In fewer than 300 pages, professor Paul Ortiz tries to regain years of African American and Latinx misrepresentation in U.S. history by highlighting the resilience and struggle of prominent activists. Ortiz is an associate professor of history at the University of Florida and the author of “An African American and Latinx History of the United States.” Ortiz previously taught in the community studies department at UC Santa Cruz from 2001-08. College Nine hosted Ortiz to discuss his new book and discuss issues of race and educational inclusivity.
City on a Hill Press:
What is “An African American and Latinx History of the United States” about?
Paul Ortiz:
The book is based off of classroom experiences. [I work] a lot with first-generation college students […] in LA, Miami or Dade. These students are Haitians, Latino students, a lot of East African students, they do not see themselves reflected in the curriculum around the history of the United States. We see ourselves as excluded, as outsiders in U.S. history […] We’re not telling a compelling story about U.S. history. U.S. history is dramatic, it’s tragic. It should move you to tears, it should move you to laughter.

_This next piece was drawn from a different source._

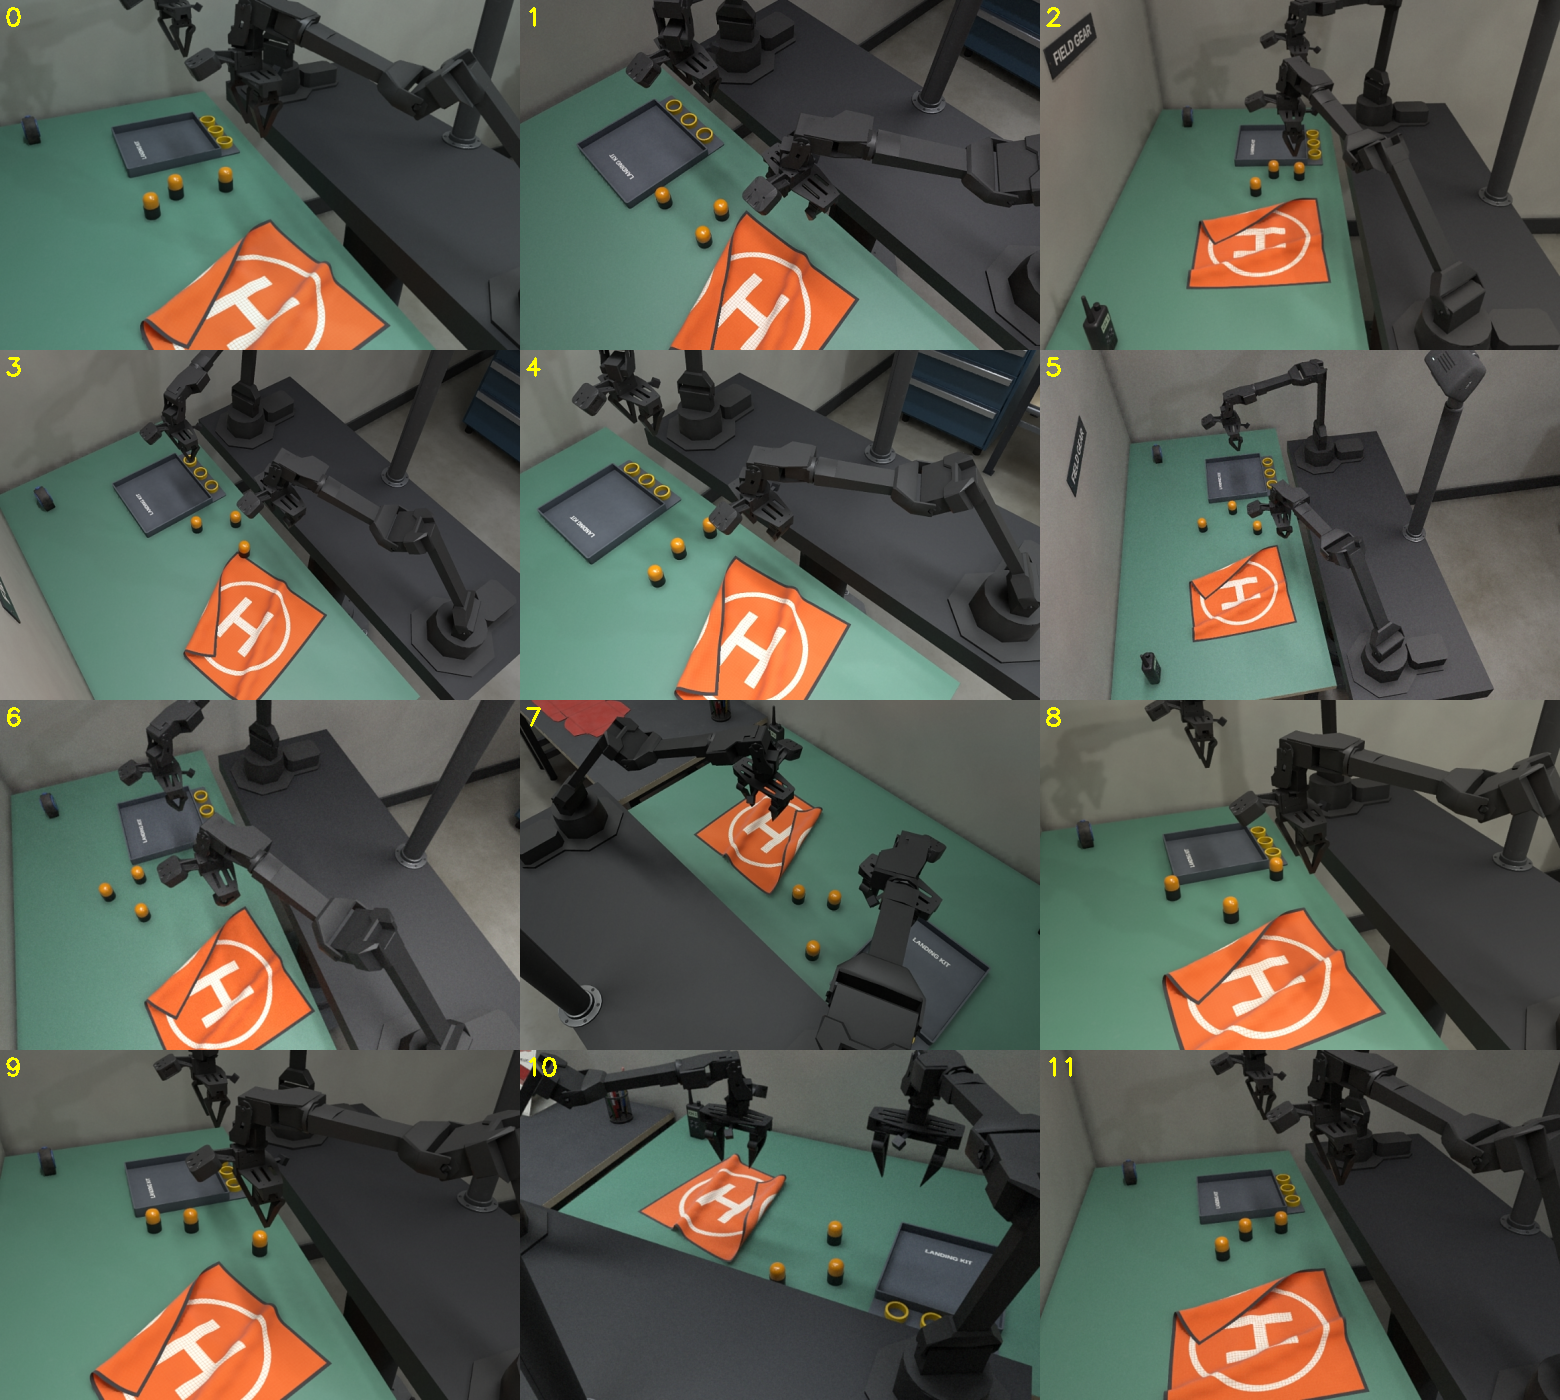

It should get you to think about the dilemmas of the human condition. And that’s what I try to do in this book. It’s designed to tell a more inclusive history.
CHP:
You mentioned that students of color feel left out of U.S history, what other problems do you see students of color facing in education in general?
P.O.:
Most of the events I’ve done surrounding this book have been organized by high school teachers and high school administrators. What they tell me over and over again is, “Paul, what we need you scholars to do is to provide us with materials that we can give to high school students, middle school students, K-6 where they can see themselves as being active citizens.” Right now they see themselves as passive, as not really having any impact on politics, culture or U.S. history. […] You learn about all these iconic figures, but then you don’t learn what you can do to impact this society. […] I think that’s not only true to students of color, I think it’s true for everyone.
CHP:
You’ve written about Jim Crow laws in the past, what similar laws are in place that continue this systematic discrimination against people of color?
P.O.:
As a historian, I look not only at the current laws but the laws that we were founded with. So if you look at the U.S. Constitution, it created a naturalization law, the naturalization law that was connected to the U.S. Constitution said that to become a naturalized citizen you have to be white. […] Obviously you don’t need to be white to become a citizen today but whiteness and U.S. citizenship are directly tied together, so tightly, that we have decided to keep 12 million people disenfranchised and outside of citizenship. We don’t even give them a pathway to citizenship and the reason we don’t is not simply that we have some people in places of power that don’t want to give them citizenship, it’s that we have a history of denying basic human rights and U.S. citizenship rights to people who do the hardest work in this society. […] On one hand you have a nation which says it values hard work and yet it keeps its hardest workers disenfranchised. It did that during slavery, we did it during Jim Crow and we do it now.
CHP:
As a community what can we do to end the cyclical nature and consequences of racial discrimination?
P.O.:
We have to have a more just system of employment, we need to treat workers with dignity and respect, instead of dissing them and underpaying them and undervaluing their labor. When you have been undervalued and underpaid and treated with a lack of respect, that begins to filter down into your social relations with your family, with your community, so on and so forth. What I try to do in this book is talk about how ordinary people, people who are missing from most history textbooks today, change the world during the times that they did, and they really made the world a much better place.